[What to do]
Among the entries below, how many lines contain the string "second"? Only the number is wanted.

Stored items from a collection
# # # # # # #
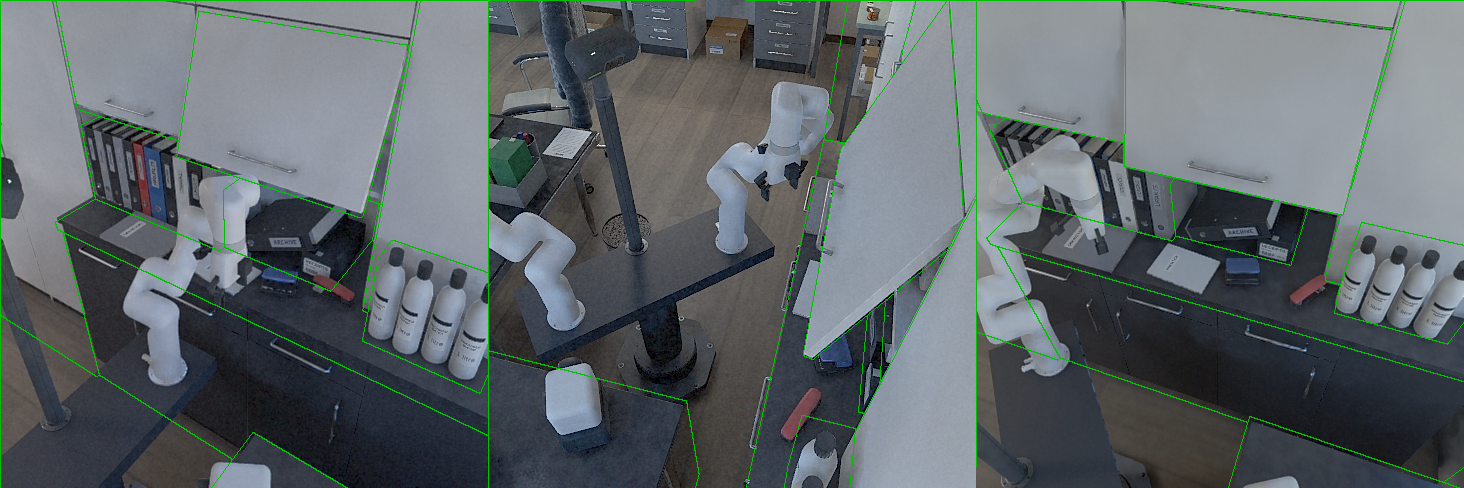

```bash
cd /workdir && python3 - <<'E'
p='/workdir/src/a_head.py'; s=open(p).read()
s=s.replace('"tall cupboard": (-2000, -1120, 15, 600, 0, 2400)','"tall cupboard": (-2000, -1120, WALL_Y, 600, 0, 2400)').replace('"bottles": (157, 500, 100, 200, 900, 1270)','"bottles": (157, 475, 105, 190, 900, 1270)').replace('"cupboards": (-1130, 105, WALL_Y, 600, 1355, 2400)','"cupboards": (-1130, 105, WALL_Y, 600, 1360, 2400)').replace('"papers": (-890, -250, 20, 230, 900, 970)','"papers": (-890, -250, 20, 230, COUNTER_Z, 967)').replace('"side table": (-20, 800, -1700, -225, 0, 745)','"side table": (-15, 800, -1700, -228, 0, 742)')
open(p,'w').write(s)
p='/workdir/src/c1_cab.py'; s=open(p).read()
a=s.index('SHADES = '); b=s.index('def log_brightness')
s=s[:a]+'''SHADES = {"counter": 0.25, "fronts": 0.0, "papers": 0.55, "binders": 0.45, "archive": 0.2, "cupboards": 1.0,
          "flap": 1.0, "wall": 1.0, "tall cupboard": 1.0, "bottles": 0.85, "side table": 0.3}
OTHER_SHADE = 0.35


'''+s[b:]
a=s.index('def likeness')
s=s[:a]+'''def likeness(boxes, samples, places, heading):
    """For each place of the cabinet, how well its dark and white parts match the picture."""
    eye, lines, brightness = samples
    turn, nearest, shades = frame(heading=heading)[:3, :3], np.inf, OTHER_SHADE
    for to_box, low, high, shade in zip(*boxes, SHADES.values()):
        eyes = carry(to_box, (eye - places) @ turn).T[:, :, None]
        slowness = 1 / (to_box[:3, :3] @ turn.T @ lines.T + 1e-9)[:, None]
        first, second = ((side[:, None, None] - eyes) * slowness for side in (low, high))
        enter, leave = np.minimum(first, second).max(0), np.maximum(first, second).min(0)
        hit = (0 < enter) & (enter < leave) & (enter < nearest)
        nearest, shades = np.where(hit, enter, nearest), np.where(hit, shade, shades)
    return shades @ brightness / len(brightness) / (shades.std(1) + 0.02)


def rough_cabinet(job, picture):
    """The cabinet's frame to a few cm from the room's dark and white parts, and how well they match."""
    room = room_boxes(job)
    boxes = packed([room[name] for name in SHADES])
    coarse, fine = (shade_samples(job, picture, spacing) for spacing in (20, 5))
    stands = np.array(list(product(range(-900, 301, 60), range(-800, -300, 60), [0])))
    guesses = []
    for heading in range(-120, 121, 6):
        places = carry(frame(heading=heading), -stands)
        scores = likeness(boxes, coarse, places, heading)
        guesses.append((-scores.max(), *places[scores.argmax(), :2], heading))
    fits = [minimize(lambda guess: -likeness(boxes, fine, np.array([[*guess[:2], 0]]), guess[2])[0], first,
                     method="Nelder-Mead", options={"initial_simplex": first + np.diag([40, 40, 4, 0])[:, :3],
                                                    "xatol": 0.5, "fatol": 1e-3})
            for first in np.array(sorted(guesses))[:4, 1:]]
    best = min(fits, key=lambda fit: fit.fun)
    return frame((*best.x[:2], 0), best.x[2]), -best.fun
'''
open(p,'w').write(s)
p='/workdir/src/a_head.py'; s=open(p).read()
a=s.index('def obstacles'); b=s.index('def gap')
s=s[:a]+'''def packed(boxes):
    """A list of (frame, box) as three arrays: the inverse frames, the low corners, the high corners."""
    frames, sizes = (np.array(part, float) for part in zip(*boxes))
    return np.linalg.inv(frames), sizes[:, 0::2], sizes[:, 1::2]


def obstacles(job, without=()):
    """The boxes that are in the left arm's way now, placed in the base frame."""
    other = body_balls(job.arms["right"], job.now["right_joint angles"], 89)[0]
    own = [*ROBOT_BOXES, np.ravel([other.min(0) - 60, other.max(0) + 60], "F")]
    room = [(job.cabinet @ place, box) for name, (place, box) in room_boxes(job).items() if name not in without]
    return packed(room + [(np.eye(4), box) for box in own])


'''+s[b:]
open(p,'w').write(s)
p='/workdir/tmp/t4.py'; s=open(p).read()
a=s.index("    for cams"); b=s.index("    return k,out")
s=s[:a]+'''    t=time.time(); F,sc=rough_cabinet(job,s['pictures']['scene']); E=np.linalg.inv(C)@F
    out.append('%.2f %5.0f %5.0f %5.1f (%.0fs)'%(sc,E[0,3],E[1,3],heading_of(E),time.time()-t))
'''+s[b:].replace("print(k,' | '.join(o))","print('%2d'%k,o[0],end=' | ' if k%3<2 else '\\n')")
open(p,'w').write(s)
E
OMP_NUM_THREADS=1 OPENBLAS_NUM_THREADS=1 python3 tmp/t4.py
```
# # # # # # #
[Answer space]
2